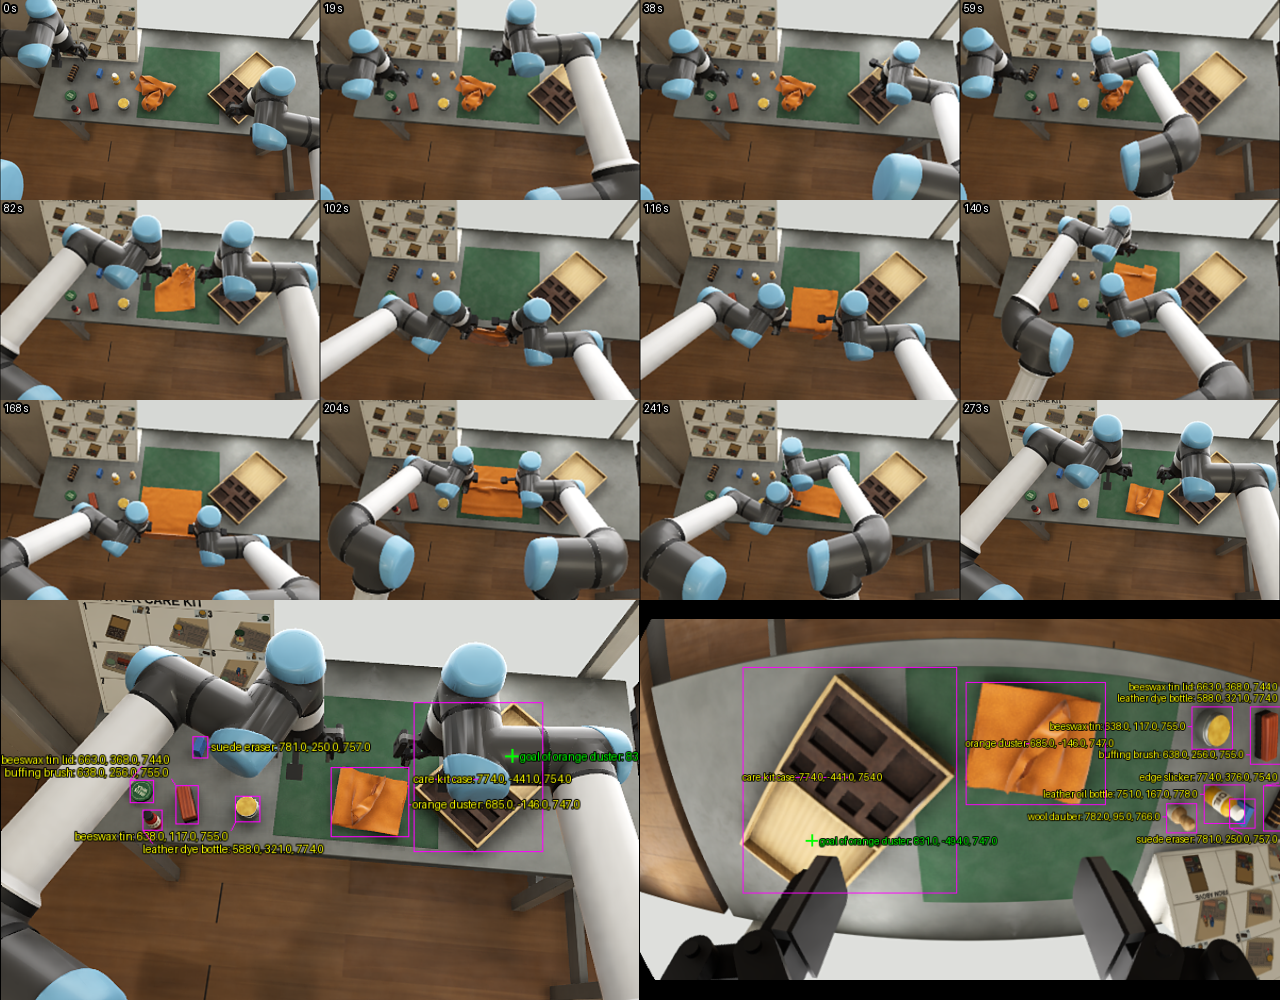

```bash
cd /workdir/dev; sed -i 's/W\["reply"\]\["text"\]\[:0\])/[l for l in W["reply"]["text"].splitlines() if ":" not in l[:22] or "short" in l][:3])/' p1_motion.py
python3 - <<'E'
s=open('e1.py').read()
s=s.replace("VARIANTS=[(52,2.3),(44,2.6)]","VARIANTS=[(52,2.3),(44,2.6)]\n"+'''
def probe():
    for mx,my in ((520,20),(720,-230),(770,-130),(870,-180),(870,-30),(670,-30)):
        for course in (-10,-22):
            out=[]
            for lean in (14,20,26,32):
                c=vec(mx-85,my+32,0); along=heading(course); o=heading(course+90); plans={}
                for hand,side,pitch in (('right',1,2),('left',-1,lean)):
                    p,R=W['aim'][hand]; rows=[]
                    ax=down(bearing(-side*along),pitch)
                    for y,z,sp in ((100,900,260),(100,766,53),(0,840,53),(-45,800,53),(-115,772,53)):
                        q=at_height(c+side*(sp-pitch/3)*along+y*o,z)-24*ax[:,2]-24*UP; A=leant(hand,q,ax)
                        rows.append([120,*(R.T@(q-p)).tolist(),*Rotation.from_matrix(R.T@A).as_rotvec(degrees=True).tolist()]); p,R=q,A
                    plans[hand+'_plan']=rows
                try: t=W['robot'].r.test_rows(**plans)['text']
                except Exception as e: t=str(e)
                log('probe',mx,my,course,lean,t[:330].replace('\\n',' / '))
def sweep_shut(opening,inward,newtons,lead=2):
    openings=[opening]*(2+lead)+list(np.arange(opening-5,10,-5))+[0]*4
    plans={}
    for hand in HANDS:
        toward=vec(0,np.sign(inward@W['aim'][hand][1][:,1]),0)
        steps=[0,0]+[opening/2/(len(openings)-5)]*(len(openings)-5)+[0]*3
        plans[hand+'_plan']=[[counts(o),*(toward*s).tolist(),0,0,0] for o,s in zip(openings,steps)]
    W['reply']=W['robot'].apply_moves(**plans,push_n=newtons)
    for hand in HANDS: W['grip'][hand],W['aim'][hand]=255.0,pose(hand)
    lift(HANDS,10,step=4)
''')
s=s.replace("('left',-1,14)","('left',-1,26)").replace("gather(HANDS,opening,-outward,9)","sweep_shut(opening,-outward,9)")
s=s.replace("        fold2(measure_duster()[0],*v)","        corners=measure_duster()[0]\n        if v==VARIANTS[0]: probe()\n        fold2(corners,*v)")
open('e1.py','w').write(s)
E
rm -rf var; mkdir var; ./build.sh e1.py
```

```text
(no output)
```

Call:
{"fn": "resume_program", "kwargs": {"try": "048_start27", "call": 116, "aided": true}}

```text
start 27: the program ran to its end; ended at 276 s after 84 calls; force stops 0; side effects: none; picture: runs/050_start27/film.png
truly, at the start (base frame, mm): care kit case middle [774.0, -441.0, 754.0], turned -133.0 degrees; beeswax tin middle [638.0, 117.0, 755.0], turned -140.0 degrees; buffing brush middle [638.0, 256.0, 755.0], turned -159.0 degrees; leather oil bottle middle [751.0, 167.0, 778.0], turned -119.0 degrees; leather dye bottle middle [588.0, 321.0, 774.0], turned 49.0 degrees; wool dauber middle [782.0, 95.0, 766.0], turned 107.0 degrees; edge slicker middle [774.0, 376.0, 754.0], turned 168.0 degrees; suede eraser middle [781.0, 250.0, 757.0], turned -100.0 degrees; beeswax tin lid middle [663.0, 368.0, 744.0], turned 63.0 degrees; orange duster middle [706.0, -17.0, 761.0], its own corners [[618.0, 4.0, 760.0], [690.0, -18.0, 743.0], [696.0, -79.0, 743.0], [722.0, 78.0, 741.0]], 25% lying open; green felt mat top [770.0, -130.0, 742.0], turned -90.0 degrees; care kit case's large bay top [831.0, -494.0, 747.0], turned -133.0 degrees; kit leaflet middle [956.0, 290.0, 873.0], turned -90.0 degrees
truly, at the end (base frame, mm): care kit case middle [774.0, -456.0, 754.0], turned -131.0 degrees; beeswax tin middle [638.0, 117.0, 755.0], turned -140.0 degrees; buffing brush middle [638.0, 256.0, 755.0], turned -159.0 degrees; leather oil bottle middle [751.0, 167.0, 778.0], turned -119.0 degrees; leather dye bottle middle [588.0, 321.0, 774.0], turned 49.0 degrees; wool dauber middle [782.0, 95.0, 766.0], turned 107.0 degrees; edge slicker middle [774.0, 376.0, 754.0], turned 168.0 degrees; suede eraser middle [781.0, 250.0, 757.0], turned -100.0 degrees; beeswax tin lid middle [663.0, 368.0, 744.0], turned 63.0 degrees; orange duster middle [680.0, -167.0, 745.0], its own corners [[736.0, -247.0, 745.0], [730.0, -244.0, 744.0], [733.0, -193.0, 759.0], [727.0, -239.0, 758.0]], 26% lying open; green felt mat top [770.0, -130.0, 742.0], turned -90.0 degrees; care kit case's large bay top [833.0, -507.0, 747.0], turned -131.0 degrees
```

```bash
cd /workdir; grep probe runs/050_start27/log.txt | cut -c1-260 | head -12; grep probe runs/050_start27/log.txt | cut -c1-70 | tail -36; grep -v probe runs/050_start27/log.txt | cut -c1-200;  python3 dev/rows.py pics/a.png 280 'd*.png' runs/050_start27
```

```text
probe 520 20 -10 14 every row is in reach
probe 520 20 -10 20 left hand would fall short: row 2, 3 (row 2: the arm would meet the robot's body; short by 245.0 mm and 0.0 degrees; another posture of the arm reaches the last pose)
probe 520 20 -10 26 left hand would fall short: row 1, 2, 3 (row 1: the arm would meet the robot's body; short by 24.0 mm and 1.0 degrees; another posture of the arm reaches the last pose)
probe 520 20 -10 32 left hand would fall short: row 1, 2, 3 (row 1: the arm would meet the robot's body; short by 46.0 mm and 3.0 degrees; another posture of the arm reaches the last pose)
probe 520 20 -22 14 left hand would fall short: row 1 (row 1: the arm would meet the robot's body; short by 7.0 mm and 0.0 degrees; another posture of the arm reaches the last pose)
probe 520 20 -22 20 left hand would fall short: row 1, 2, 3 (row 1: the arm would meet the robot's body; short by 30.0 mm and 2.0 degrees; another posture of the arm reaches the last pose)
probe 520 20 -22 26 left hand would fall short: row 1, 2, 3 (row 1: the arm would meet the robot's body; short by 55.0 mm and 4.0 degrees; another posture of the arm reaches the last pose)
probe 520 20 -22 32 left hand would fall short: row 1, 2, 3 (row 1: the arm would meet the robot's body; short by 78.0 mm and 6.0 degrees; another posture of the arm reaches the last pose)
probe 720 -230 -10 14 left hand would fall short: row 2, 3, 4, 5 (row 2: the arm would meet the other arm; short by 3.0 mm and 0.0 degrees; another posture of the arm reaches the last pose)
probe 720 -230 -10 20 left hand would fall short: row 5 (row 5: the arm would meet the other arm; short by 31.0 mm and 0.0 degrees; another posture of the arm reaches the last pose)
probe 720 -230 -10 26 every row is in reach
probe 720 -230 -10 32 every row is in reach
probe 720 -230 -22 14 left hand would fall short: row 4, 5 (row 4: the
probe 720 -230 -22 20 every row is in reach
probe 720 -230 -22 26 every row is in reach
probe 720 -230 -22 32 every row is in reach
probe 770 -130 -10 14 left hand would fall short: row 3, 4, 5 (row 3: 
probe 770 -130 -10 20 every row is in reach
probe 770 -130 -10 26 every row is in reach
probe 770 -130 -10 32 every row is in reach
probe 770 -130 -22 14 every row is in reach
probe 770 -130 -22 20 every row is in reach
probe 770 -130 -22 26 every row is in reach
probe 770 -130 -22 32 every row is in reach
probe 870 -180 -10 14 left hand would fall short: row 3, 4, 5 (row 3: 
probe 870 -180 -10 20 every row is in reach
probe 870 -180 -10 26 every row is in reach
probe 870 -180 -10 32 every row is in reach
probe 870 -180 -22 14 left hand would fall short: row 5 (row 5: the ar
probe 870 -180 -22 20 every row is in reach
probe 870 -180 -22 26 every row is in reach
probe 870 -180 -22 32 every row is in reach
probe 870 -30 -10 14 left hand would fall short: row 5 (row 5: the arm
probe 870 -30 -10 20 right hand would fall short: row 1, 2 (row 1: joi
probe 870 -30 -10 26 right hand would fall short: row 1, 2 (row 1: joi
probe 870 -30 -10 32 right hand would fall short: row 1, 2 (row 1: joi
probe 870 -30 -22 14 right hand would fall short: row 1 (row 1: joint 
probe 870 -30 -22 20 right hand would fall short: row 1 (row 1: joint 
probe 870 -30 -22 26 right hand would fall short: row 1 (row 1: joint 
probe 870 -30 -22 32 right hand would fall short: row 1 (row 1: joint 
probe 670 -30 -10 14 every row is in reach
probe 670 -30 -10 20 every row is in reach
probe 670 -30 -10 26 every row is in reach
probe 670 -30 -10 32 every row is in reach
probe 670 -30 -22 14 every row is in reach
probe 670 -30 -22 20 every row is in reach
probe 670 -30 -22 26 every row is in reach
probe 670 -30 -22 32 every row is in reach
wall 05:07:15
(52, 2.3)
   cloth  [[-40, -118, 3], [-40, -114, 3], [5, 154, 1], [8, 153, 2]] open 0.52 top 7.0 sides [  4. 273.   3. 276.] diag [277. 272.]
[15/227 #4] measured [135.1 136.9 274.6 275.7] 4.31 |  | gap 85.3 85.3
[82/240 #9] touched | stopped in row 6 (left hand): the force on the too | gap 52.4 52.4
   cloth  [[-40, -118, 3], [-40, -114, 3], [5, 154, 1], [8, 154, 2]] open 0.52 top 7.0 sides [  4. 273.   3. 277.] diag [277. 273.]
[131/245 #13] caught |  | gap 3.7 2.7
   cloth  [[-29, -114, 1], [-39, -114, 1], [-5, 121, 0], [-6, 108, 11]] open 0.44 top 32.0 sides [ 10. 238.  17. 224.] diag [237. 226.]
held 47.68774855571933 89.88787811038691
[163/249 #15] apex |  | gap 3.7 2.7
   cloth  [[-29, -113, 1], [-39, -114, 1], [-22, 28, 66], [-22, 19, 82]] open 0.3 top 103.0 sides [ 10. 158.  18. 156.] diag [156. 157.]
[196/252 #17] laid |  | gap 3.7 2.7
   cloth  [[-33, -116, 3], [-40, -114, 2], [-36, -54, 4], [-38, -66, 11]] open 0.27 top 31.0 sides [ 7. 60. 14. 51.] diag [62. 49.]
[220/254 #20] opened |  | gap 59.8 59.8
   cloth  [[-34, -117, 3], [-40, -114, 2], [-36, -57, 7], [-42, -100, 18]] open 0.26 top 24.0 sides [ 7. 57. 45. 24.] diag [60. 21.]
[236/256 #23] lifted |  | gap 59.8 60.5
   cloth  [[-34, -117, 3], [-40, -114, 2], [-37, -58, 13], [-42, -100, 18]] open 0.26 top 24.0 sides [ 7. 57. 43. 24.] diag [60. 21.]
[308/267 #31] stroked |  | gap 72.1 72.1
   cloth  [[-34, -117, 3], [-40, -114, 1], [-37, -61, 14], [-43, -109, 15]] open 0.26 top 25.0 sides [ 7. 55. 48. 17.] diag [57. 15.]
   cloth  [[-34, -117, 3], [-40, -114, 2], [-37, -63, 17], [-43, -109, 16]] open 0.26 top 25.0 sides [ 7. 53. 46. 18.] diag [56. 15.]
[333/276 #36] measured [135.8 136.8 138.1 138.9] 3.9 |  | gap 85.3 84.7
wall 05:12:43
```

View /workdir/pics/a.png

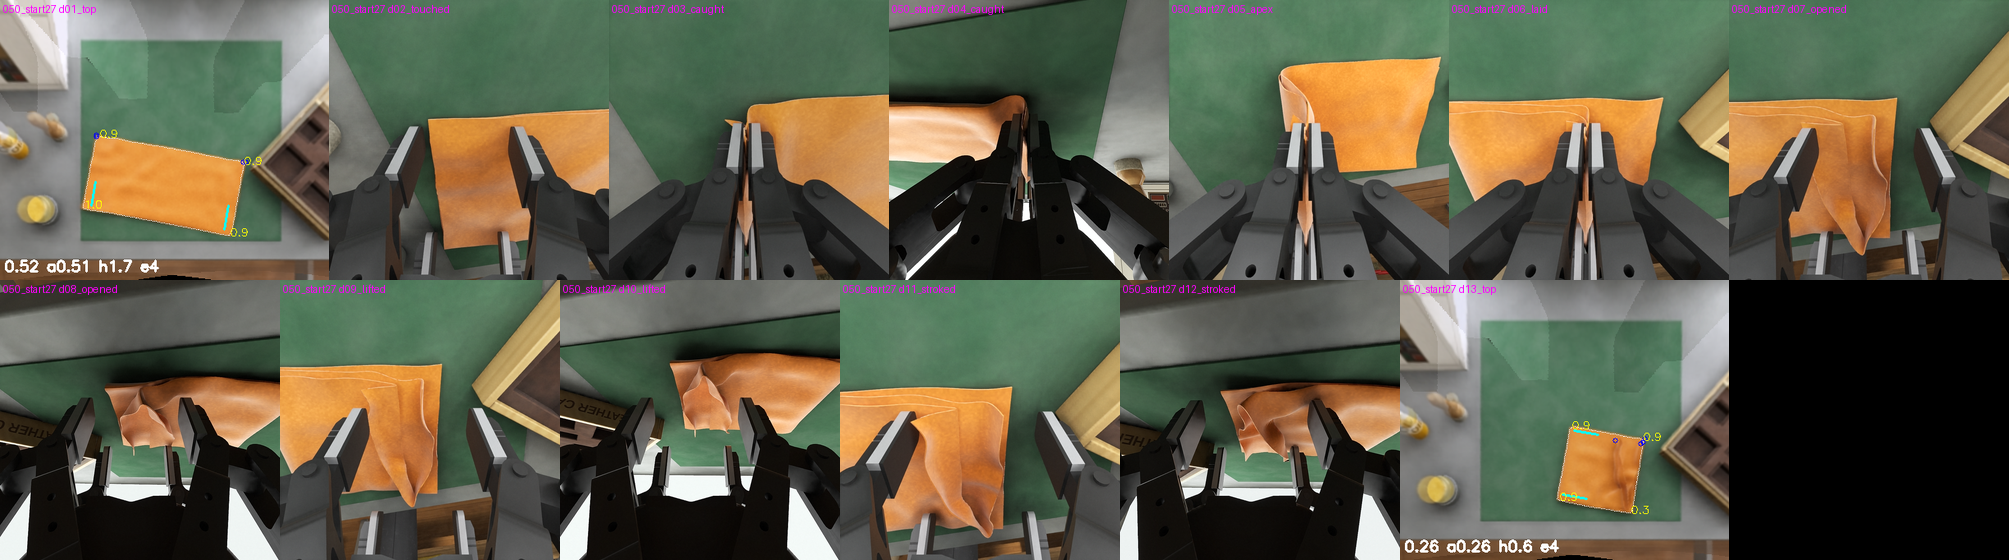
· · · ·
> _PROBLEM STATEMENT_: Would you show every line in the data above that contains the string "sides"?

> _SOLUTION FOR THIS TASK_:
   cloth  [[-40, -118, 3], [-40, -114, 3], [5, 154, 1], [8, 153, 2]] open 0.52 top 7.0 sides [  4. 273.   3. 276.] diag [277. 272.]
   cloth  [[-40, -118, 3], [-40, -114, 3], [5, 154, 1], [8, 154, 2]] open 0.52 top 7.0 sides [  4. 273.   3. 277.] diag [277. 273.]
   cloth  [[-29, -114, 1], [-39, -114, 1], [-5, 121, 0], [-6, 108, 11]] open 0.44 top 32.0 sides [ 10. 238.  17. 224.] diag [237. 226.]
   cloth  [[-29, -113, 1], [-39, -114, 1], [-22, 28, 66], [-22, 19, 82]] open 0.3 top 103.0 sides [ 10. 158.  18. 156.] diag [156. 157.]
   cloth  [[-33, -116, 3], [-40, -114, 2], [-36, -54, 4], [-38, -66, 11]] open 0.27 top 31.0 sides [ 7. 60. 14. 51.] diag [62. 49.]
   cloth  [[-34, -117, 3], [-40, -114, 2], [-36, -57, 7], [-42, -100, 18]] open 0.26 top 24.0 sides [ 7. 57. 45. 24.] diag [60. 21.]
   cloth  [[-34, -117, 3], [-40, -114, 2], [-37, -58, 13], [-42, -100, 18]] open 0.26 top 24.0 sides [ 7. 57. 43. 24.] diag [60. 21.]
   cloth  [[-34, -117, 3], [-40, -114, 1], [-37, -61, 14], [-43, -109, 15]] open 0.26 top 25.0 sides [ 7. 55. 48. 17.] diag [57. 15.]
   cloth  [[-34, -117, 3], [-40, -114, 2], [-37, -63, 17], [-43, -109, 16]] open 0.26 top 25.0 sides [ 7. 53. 46. 18.] diag [56. 15.]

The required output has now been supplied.